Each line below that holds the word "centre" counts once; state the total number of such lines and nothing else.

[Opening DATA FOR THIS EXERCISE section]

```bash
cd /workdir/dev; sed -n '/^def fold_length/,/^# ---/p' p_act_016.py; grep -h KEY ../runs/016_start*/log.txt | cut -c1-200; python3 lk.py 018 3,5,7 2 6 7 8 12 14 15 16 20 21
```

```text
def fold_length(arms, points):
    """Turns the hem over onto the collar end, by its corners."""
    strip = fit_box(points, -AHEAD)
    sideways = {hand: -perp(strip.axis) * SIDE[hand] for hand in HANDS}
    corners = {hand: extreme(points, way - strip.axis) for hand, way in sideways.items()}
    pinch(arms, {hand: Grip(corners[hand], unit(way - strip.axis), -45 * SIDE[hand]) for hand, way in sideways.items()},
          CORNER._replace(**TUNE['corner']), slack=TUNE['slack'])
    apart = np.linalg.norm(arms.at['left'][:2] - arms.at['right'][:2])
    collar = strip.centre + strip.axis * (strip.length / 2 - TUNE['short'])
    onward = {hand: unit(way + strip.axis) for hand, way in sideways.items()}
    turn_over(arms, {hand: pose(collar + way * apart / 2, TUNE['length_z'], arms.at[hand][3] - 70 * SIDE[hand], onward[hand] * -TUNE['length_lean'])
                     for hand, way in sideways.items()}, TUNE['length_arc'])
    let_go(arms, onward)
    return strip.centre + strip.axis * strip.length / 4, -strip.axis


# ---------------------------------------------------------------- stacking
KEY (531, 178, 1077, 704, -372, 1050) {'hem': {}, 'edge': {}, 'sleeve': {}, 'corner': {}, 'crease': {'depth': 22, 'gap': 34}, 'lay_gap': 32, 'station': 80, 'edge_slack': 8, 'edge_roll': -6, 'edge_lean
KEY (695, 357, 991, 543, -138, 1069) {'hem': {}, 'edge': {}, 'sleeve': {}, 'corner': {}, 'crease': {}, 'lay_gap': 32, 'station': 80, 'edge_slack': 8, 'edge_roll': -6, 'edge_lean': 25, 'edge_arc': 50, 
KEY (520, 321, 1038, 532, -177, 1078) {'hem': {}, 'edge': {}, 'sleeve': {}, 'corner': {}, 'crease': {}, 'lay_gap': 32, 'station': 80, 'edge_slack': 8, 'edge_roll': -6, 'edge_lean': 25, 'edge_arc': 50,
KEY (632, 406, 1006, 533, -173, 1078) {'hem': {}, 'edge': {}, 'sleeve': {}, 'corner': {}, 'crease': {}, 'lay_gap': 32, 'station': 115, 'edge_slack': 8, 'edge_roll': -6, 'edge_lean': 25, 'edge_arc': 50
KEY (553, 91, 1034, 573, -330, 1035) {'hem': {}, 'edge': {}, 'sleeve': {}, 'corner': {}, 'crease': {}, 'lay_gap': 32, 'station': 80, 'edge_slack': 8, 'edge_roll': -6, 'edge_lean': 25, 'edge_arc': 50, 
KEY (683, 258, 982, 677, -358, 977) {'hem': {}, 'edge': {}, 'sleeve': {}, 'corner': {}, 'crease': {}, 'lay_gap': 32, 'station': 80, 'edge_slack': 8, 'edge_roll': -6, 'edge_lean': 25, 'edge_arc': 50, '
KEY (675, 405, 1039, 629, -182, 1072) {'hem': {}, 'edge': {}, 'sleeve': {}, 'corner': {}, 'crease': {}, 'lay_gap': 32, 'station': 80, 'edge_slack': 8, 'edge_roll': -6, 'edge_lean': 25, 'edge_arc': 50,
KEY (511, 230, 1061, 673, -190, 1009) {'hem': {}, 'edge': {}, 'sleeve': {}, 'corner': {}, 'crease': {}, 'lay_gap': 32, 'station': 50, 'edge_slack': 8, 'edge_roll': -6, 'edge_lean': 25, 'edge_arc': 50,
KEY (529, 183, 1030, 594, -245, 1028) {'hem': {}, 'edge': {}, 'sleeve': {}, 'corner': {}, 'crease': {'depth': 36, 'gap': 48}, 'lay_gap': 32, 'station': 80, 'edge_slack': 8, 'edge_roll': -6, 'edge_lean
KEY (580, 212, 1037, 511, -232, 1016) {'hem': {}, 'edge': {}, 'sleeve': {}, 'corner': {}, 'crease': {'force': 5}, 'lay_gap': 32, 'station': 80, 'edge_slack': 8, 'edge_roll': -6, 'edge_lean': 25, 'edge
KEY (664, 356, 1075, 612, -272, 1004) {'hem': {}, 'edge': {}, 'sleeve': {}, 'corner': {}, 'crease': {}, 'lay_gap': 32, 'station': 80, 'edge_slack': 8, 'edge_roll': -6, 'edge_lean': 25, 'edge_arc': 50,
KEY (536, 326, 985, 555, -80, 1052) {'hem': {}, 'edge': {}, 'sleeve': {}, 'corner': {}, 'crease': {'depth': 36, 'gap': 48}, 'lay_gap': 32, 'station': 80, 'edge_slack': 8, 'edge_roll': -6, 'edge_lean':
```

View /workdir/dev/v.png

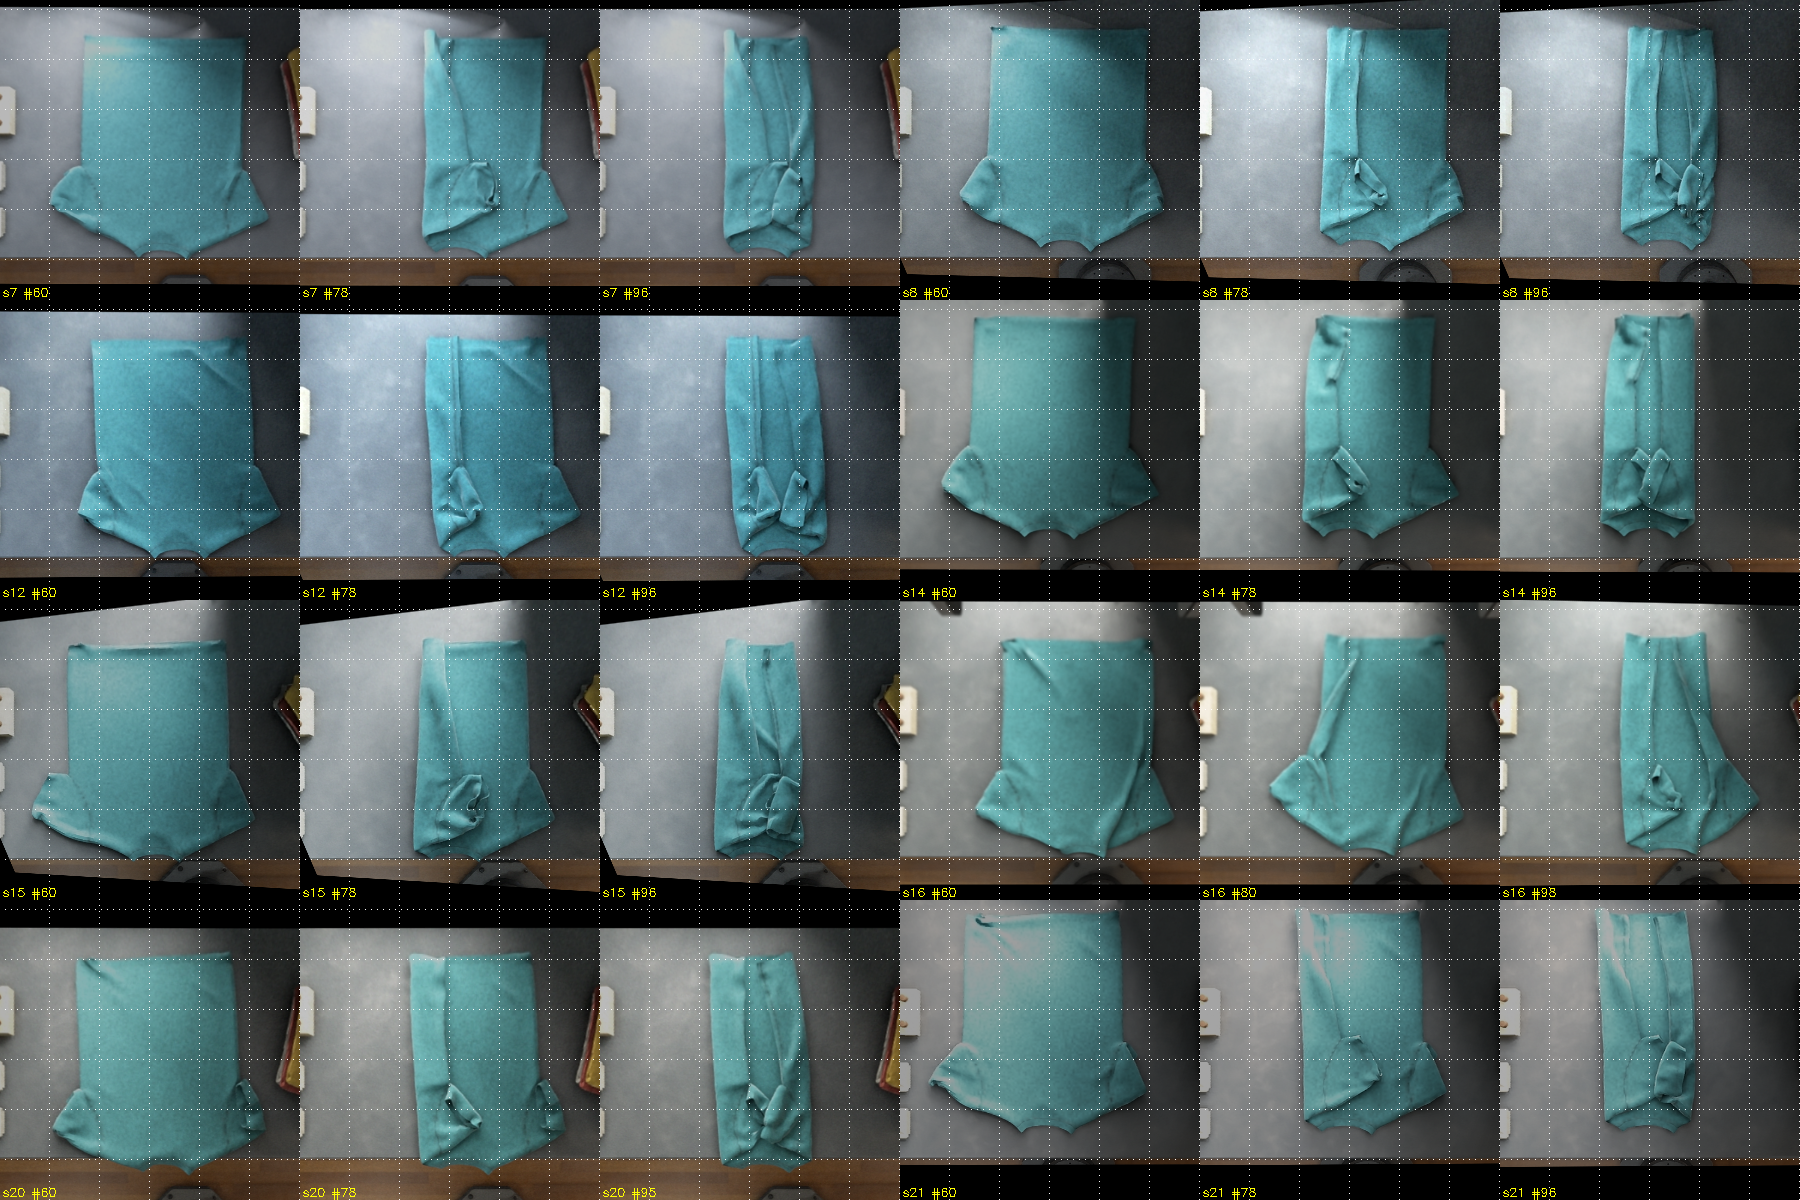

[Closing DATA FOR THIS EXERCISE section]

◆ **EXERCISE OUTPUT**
2